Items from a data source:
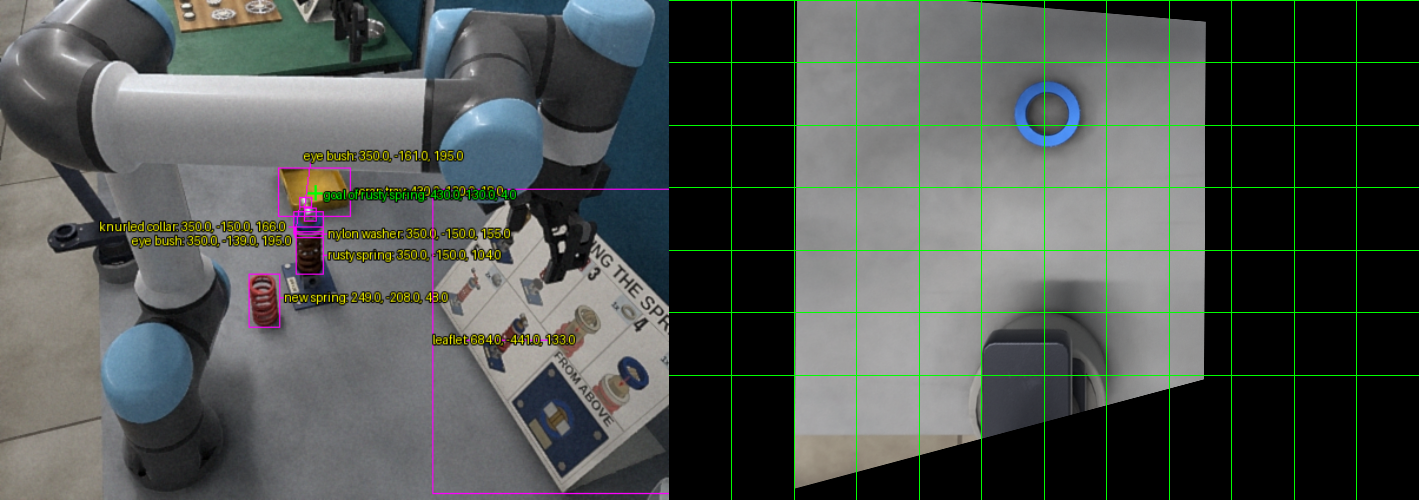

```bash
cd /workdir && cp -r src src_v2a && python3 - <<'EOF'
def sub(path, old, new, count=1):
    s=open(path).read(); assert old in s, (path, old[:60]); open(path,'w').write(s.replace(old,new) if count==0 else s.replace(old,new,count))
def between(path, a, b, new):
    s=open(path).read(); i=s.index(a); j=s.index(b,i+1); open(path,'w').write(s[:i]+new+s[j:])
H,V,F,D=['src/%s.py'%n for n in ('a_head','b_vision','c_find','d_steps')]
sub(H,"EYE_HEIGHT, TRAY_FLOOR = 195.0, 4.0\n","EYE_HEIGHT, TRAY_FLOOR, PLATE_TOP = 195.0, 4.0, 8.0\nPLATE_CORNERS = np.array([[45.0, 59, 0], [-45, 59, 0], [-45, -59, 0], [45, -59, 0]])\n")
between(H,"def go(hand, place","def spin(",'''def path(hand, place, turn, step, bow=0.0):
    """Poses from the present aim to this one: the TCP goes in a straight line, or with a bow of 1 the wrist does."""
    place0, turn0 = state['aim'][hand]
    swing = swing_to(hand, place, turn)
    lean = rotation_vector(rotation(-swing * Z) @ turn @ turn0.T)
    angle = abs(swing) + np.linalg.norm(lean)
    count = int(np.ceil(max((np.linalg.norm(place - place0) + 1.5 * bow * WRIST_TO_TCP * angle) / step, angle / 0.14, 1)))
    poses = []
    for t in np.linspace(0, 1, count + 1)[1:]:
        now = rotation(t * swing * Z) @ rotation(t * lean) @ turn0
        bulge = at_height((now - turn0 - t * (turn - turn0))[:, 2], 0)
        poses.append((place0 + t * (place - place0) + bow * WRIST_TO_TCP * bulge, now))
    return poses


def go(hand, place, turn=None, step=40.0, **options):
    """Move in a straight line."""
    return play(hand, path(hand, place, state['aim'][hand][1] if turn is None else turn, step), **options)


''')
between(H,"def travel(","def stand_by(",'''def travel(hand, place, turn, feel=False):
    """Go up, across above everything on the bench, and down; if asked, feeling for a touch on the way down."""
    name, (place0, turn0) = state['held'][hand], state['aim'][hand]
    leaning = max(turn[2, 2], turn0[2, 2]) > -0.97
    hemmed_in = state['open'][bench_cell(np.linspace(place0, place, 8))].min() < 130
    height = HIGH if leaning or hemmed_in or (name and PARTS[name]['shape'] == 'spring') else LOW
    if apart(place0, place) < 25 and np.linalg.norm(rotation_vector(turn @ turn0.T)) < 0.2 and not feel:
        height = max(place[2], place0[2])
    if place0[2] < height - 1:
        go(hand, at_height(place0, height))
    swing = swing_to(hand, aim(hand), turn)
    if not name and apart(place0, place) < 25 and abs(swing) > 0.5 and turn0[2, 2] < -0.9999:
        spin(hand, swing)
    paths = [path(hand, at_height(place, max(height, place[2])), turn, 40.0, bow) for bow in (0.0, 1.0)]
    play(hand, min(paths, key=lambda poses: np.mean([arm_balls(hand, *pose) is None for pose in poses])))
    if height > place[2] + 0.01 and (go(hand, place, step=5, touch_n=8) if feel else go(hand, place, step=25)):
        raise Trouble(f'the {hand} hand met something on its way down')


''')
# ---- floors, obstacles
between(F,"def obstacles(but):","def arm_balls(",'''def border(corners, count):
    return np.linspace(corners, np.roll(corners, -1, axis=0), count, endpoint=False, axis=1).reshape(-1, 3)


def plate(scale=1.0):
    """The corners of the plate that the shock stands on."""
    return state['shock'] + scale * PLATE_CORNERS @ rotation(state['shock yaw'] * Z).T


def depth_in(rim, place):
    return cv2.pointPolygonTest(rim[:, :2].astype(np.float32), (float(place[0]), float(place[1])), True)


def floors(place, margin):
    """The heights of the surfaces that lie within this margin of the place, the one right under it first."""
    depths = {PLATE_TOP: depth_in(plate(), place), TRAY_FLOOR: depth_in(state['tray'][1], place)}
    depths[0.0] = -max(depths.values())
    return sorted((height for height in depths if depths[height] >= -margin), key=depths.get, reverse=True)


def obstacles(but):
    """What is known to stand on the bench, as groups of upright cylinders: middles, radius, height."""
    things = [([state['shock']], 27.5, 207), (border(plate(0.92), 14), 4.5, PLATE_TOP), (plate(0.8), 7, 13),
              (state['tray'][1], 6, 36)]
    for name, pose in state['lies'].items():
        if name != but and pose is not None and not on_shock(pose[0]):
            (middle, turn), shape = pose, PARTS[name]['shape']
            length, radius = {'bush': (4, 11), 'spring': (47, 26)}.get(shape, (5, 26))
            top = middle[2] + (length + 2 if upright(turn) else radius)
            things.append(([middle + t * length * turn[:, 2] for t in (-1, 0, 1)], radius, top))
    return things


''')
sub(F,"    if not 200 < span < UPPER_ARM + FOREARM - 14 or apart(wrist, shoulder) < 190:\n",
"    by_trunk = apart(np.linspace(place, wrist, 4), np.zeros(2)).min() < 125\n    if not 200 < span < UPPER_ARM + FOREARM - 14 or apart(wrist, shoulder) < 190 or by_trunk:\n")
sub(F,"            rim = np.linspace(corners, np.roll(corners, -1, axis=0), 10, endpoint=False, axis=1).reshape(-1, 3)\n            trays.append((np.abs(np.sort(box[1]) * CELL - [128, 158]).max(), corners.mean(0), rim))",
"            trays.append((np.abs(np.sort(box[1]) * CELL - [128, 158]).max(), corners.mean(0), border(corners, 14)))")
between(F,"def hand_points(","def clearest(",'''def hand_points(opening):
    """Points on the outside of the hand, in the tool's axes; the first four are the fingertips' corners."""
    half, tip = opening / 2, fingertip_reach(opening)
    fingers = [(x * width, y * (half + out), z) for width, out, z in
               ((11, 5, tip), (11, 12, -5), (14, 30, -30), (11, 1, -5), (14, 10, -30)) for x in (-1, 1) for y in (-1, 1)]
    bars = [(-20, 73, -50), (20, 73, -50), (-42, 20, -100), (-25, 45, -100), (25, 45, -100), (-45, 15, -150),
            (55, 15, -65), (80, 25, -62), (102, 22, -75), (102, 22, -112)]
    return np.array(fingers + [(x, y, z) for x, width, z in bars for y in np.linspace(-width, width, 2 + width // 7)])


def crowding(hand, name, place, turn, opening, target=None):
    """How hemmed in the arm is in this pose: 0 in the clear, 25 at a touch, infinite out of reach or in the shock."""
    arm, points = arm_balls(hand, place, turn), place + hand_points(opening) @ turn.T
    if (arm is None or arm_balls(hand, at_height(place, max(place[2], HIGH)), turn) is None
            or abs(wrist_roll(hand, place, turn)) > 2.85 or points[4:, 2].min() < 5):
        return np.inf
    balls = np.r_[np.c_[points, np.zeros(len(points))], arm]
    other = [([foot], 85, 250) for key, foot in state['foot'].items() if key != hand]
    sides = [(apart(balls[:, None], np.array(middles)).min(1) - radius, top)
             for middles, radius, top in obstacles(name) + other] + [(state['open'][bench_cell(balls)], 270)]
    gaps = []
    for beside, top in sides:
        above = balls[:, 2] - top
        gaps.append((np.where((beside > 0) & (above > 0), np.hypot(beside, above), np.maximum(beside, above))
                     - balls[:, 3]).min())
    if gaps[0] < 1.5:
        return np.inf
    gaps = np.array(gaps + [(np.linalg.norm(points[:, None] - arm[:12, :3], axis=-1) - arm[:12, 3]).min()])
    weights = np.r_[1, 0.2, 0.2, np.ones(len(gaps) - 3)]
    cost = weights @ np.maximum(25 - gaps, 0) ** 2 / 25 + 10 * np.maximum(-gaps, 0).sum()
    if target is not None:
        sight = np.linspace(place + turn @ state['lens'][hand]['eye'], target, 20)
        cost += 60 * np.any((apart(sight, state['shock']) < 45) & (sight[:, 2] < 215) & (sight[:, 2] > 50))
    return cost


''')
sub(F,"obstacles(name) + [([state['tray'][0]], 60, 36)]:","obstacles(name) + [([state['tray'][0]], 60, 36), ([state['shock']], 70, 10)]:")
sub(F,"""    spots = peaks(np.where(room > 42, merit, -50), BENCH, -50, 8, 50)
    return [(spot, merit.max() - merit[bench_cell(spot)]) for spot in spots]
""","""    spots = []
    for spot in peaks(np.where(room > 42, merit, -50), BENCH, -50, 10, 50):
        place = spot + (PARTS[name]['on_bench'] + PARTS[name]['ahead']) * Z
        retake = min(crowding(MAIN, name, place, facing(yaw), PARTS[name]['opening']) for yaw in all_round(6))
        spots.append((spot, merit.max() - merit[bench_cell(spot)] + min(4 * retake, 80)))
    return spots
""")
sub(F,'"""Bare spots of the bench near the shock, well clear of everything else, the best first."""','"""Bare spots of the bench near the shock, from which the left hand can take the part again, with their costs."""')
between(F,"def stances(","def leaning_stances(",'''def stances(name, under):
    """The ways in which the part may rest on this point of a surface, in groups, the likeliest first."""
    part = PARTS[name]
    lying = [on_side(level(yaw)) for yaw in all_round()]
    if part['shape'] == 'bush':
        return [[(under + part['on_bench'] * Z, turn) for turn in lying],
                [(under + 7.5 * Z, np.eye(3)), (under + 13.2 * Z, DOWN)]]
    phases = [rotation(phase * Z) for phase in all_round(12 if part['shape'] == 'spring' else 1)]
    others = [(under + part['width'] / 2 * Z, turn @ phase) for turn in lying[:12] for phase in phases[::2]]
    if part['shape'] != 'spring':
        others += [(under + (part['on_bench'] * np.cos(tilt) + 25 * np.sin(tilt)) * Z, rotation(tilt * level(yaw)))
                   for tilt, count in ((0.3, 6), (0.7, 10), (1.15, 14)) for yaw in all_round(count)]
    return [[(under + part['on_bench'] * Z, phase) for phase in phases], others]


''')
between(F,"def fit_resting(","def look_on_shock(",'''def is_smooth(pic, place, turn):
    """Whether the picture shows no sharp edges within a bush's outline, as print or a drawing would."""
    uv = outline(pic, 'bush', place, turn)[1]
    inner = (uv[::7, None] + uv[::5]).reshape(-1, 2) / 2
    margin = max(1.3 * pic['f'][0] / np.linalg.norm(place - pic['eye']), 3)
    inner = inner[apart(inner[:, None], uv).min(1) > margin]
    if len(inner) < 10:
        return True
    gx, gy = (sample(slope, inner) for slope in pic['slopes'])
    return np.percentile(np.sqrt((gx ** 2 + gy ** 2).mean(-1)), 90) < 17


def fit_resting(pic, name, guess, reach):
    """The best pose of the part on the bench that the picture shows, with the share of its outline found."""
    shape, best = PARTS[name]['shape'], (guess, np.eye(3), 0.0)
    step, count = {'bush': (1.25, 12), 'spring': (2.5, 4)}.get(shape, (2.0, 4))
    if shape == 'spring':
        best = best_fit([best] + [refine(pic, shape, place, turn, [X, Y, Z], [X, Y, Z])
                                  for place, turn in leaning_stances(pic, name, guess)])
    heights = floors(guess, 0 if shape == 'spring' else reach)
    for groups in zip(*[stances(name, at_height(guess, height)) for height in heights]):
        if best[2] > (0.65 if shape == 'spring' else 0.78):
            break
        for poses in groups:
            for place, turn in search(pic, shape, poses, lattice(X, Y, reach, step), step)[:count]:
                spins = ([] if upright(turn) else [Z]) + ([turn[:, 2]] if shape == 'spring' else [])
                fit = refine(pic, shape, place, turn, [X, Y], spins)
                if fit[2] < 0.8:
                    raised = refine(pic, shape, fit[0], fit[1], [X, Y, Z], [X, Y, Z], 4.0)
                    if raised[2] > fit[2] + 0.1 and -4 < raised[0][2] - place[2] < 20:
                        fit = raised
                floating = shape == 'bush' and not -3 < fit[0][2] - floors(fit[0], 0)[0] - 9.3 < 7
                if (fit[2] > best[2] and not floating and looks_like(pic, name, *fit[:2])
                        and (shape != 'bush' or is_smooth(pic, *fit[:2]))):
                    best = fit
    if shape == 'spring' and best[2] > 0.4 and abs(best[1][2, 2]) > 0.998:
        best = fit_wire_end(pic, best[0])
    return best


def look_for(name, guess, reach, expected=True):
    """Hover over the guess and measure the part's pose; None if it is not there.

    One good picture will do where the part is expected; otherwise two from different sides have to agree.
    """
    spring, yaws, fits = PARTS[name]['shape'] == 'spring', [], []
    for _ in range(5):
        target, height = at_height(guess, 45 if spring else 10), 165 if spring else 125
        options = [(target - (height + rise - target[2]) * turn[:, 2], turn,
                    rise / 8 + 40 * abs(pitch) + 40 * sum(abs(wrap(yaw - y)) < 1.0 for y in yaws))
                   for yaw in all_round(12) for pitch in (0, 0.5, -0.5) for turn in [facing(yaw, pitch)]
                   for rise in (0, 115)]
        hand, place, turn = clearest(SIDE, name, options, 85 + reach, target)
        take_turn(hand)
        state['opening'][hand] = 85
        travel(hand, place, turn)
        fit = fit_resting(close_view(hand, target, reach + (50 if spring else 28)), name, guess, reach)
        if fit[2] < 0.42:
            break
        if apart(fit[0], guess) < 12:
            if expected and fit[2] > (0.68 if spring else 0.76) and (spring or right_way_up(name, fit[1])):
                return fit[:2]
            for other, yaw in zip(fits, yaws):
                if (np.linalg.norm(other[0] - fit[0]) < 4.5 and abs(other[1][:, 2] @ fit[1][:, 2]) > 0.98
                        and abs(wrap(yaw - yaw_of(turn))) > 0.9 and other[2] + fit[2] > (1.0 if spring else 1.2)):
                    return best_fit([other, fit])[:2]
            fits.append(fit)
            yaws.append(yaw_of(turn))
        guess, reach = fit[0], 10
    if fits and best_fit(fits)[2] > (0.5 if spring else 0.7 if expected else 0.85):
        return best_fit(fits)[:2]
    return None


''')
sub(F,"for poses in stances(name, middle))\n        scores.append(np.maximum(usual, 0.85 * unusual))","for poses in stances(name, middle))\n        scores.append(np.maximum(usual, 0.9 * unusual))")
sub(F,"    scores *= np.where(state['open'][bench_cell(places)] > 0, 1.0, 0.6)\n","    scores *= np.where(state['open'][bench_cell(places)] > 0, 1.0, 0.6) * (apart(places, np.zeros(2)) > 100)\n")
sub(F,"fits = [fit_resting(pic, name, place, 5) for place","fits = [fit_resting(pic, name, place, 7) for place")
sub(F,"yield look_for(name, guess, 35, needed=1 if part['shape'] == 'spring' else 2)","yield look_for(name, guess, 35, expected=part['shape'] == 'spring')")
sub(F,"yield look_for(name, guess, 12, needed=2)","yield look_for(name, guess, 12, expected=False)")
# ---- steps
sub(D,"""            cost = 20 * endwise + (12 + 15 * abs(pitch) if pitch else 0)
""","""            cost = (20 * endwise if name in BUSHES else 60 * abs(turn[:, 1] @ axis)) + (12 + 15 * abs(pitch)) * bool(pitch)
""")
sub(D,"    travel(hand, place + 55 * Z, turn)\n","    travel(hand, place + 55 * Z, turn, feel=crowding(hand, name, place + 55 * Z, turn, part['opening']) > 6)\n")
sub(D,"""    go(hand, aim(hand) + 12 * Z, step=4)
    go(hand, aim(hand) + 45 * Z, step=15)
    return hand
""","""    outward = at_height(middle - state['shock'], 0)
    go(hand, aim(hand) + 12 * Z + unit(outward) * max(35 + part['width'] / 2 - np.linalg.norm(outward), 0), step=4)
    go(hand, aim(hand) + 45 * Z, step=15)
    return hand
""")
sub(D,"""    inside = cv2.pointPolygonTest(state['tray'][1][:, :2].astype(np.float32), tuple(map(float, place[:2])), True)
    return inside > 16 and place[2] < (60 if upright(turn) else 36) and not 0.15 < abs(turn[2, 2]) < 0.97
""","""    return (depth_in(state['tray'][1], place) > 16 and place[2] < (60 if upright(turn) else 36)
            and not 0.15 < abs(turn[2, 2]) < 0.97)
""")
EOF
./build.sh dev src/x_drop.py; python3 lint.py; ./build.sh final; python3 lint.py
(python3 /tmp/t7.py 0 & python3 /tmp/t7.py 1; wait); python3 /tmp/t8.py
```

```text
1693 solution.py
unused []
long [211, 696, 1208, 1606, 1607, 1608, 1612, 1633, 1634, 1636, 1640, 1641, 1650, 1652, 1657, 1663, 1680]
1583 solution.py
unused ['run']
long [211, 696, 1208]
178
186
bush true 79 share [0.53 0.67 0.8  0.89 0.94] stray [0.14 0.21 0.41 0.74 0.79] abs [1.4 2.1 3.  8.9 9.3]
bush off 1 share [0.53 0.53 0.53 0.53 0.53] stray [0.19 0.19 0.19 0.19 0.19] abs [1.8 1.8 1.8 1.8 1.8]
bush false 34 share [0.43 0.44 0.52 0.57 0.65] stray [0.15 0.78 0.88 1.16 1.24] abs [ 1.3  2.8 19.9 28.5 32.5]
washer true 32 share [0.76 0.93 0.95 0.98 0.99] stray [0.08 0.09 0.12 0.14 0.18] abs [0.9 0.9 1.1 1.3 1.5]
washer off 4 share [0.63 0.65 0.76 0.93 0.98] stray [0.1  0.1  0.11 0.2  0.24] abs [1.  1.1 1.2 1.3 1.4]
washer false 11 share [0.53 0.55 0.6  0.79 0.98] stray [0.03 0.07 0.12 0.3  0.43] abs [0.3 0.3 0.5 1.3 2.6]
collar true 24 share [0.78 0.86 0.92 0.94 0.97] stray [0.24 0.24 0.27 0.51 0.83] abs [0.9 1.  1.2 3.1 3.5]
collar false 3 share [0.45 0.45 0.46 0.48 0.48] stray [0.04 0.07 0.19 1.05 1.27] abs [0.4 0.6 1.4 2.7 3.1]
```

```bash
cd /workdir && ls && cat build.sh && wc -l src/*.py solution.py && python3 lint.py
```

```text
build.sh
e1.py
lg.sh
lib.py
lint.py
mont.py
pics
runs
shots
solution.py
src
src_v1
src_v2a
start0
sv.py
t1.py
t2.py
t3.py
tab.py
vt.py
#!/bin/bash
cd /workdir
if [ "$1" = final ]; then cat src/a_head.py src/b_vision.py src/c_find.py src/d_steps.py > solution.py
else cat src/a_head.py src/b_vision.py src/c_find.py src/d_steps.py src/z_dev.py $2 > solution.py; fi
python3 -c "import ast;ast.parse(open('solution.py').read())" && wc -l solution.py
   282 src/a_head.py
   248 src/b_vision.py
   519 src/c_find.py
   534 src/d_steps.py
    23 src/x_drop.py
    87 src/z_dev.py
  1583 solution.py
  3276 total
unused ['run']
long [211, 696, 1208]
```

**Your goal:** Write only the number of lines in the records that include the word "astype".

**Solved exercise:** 2